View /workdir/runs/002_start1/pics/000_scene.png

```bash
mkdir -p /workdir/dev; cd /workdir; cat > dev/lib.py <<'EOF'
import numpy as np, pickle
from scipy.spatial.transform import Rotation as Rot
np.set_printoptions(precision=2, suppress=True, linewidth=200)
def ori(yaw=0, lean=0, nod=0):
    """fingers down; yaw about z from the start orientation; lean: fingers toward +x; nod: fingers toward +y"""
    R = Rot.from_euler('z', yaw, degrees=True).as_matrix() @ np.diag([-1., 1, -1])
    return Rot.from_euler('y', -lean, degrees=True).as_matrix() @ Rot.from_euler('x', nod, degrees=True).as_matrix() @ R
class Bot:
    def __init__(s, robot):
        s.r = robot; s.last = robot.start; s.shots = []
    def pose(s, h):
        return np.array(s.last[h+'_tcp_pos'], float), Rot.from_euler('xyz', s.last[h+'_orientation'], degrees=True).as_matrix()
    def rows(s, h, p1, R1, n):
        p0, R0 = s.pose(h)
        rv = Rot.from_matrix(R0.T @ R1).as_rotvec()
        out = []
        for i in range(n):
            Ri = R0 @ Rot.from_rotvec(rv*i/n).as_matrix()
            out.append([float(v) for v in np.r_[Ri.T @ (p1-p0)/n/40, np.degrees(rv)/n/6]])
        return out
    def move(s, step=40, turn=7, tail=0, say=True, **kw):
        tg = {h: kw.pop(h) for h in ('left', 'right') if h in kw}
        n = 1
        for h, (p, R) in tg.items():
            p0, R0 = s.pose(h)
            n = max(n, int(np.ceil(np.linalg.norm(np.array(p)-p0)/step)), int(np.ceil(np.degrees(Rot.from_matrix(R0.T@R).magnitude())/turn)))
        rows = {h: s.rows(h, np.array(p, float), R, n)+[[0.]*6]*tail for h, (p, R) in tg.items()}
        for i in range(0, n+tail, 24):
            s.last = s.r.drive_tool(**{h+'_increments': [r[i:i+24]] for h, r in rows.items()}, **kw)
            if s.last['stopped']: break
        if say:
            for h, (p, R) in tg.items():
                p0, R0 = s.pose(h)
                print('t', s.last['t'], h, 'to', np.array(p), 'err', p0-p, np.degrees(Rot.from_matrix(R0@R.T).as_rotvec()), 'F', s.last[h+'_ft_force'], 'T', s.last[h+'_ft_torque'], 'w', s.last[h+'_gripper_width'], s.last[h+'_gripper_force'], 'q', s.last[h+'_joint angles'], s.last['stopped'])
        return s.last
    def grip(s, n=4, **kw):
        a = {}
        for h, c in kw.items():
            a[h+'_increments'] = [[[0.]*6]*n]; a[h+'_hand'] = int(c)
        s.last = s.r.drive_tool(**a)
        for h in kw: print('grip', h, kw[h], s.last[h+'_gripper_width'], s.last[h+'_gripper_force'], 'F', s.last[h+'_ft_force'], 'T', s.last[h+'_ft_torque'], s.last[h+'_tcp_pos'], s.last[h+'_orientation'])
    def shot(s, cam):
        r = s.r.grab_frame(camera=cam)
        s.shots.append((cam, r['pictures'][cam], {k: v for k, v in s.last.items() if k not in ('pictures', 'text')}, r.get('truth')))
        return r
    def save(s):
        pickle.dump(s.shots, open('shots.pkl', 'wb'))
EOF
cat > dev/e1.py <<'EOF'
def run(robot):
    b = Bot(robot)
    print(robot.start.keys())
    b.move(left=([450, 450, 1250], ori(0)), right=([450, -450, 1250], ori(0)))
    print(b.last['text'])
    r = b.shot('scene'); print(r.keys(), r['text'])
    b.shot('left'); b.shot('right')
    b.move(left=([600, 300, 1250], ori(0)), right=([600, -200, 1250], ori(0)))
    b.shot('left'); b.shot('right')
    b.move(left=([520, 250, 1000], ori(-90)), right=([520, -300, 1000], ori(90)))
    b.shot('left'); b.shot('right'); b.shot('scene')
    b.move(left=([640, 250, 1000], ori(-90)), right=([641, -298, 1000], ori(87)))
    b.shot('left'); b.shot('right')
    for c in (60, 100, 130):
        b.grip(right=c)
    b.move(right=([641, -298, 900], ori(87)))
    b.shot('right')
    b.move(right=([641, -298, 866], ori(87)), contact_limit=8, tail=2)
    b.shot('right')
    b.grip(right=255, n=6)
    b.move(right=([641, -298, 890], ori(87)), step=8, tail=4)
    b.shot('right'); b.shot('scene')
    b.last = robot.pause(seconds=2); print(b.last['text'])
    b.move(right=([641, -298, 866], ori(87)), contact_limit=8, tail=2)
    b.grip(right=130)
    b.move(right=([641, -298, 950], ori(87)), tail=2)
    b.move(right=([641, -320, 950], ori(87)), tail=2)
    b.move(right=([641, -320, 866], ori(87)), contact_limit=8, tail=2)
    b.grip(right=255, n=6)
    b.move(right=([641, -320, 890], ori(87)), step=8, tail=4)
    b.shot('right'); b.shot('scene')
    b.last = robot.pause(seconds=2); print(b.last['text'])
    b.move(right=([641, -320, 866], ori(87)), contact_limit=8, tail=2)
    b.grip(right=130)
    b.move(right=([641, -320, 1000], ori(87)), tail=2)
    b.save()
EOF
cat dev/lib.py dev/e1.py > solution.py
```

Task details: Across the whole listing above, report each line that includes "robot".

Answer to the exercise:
    def __init__(s, robot):
        s.r = robot; s.last = robot.start; s.shots = []
def run(robot):
    b = Bot(robot)
    print(robot.start.keys())
    b.last = robot.pause(seconds=2); print(b.last['text'])
    b.last = robot.pause(seconds=2); print(b.last['text'])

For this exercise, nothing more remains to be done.